Portuguese visual artist (1935–2017)

Maria Velez (November 1, 1935 — March 2, 2017) was a Portuguese contemporary artist who became well known for her paintings, engravings and tapestries. She was also a fashion designer and schoolteacher. Her vast body of work has been exhibited in many solo and group exhibitions and her paintings and tapestries are present in several museums and exhibited in numerous public spaces.
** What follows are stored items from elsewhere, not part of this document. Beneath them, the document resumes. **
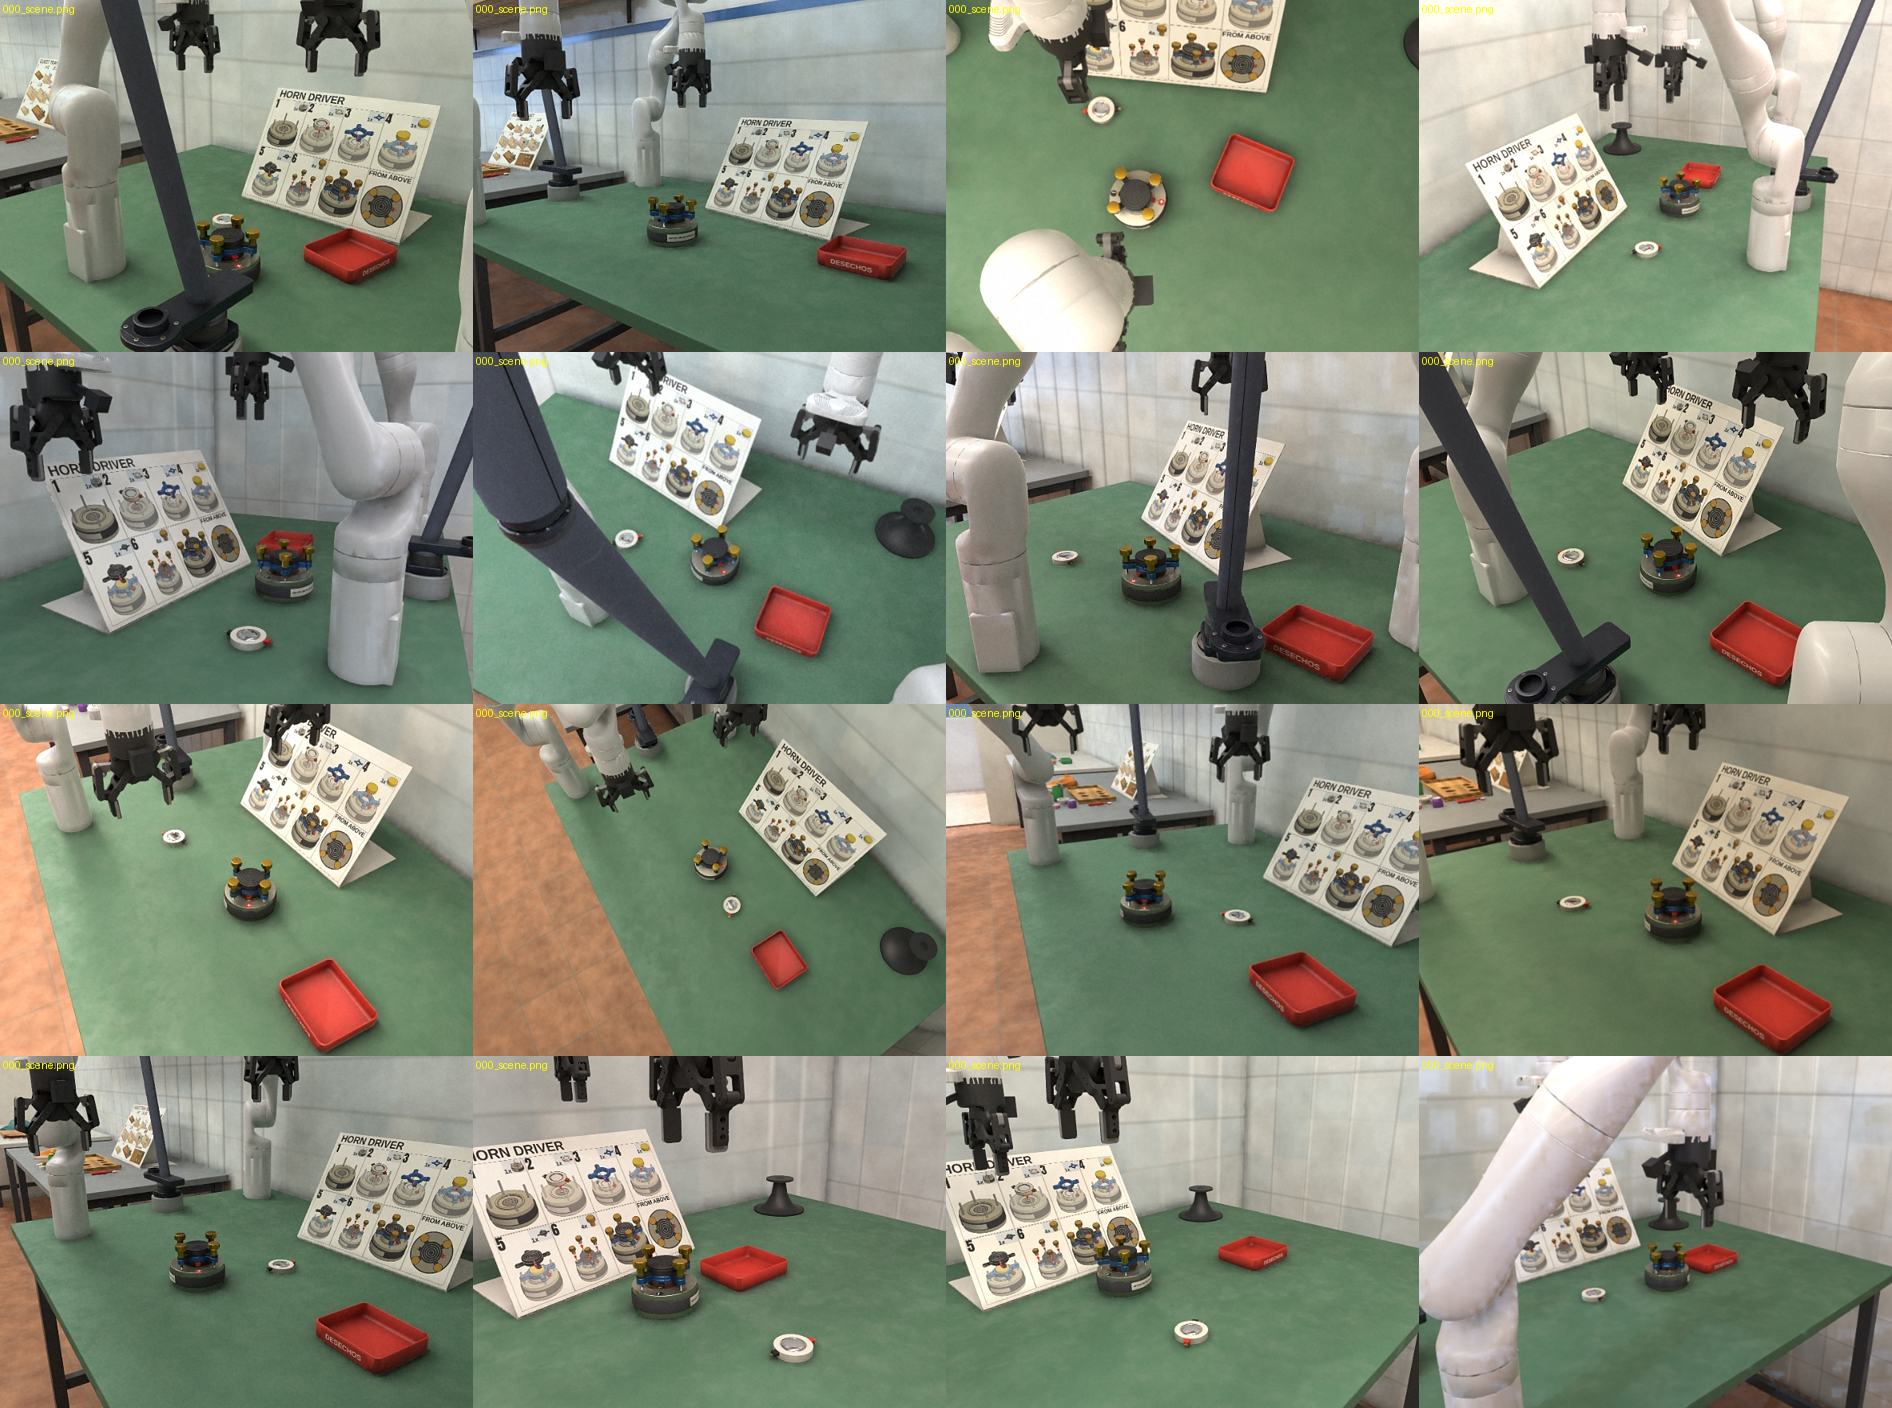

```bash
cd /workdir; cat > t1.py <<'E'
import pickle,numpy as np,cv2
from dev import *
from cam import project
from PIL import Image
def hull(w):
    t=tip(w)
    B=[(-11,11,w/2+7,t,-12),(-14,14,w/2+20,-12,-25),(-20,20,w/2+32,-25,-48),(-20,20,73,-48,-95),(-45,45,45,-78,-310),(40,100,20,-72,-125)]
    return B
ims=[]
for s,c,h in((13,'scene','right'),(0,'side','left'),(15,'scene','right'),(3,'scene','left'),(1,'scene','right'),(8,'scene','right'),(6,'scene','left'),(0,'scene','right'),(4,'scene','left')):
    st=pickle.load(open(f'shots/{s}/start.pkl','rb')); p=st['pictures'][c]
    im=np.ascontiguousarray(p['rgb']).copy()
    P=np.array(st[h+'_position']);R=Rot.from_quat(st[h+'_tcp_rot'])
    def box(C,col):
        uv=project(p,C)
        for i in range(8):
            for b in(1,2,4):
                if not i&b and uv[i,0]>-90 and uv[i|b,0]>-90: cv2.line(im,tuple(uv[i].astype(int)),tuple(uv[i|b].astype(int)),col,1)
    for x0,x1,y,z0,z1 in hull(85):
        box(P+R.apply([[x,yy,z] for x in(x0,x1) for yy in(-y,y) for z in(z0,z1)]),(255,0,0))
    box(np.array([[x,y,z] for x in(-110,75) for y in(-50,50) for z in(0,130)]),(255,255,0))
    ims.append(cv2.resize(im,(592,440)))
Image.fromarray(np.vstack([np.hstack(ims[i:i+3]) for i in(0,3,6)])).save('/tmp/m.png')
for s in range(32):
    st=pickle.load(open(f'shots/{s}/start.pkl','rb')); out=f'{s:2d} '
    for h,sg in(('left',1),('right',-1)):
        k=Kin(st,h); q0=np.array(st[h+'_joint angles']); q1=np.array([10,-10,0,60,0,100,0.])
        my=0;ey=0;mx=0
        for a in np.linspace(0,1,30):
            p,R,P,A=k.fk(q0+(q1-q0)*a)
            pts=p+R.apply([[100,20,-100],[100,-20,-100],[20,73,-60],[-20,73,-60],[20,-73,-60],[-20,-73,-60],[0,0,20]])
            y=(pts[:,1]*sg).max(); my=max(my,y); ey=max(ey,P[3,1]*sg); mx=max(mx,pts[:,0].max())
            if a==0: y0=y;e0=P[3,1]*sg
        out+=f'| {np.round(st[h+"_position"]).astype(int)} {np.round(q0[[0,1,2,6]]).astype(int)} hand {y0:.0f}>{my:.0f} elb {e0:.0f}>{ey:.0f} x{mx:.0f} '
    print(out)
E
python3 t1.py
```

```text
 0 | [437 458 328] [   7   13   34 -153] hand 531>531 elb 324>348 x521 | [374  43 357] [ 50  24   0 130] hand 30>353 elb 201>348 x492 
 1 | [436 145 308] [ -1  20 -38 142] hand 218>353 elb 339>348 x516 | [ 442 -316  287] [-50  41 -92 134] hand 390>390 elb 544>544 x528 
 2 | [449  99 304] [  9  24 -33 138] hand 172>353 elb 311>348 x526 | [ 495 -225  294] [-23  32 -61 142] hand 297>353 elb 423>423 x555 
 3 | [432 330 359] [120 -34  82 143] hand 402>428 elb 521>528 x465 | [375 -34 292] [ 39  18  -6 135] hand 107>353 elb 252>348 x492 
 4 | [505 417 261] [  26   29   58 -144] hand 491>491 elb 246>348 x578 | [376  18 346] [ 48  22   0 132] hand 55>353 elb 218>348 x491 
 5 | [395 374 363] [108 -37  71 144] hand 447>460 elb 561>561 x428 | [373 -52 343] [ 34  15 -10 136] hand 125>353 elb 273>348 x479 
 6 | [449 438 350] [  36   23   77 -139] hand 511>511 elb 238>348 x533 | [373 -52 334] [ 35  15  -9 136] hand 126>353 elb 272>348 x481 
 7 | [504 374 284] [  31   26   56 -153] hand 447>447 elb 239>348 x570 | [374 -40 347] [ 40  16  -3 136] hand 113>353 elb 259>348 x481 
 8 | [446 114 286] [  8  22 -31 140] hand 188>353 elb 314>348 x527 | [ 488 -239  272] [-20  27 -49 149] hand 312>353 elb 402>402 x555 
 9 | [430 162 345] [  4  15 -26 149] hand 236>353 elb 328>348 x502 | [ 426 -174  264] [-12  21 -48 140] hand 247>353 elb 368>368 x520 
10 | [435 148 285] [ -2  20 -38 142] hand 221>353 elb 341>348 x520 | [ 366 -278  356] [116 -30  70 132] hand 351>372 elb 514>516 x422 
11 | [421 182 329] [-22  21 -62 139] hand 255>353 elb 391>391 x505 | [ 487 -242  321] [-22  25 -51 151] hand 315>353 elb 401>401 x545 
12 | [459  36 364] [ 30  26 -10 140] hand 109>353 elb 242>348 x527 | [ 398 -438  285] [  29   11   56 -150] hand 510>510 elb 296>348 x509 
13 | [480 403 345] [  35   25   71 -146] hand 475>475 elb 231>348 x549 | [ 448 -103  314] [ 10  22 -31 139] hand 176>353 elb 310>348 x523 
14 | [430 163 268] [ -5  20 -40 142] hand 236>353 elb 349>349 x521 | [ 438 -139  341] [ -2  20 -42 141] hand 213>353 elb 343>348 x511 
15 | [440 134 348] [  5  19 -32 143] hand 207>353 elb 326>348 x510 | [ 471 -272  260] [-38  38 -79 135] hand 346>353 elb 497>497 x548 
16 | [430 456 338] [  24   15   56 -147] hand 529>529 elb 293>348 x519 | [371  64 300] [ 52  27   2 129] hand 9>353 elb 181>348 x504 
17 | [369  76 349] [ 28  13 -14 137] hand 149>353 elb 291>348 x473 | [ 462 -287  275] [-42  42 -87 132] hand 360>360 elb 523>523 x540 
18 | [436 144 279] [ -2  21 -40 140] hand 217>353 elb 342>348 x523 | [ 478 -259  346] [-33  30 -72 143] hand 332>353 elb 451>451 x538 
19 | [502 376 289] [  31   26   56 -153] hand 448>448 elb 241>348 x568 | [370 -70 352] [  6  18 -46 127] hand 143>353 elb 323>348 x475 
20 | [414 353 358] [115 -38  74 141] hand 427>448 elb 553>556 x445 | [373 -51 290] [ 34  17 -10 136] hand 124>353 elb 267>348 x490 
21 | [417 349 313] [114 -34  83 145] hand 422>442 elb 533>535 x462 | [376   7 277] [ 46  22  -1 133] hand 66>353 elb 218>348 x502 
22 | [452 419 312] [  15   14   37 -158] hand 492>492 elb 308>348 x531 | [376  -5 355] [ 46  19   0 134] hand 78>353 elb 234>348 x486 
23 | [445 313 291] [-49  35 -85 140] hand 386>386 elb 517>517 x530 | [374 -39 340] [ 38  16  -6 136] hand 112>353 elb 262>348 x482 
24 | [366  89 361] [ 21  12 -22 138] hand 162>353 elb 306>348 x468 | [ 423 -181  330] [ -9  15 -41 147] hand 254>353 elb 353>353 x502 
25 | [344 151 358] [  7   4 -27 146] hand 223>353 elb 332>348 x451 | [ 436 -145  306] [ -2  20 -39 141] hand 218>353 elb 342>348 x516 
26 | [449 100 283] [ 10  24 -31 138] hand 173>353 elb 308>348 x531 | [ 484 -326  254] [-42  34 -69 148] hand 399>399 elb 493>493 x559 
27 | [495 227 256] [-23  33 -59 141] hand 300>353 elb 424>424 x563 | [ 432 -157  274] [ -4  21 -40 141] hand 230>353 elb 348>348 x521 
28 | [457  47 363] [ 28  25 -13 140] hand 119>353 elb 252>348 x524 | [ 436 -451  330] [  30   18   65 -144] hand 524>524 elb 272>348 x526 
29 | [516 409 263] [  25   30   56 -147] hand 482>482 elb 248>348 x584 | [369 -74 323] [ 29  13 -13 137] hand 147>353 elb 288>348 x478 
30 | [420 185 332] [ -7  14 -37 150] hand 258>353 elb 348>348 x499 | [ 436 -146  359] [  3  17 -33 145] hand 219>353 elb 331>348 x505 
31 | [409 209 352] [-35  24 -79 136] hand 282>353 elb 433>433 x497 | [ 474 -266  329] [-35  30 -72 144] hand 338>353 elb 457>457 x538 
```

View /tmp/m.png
==Early life and education==
Velez was born into a well-off family in the Portuguese capital of Lisbon on 1 November 1935. She suffered from health problems and did not go to school until she was ten, having a tutor at home, from whom she learnt French, English, and German. She attended high school at the Colégio do Sagrado Coração de Maria, a Catholic school in Lisbon. When she was 15, she wanted to study painting, but her mother (also a painter) advised her to first take a business course so as not to upset her father. While doing this she took night classes in drawing nude models at the National Society of Fine Arts (SNBA), accompanied by her brother, who also liked to draw. She entered the Lisbon School of Fine Arts (ESBAL) but found the course to be very academic. At the end of her first year, she went to Switzerland and worked in the studio of a well-known Bauhaus professor. Between 1956 and 1957, she attended a fashion design course at the Kunstgewerbeschule, a vocational arts school, in Zurich, while also working in the fashion department of the textile company Vollmoeller AG, in Uster. She completed the painting course at the Lisbon School of Fine Arts in 1961 with a grade of 18 out of 20.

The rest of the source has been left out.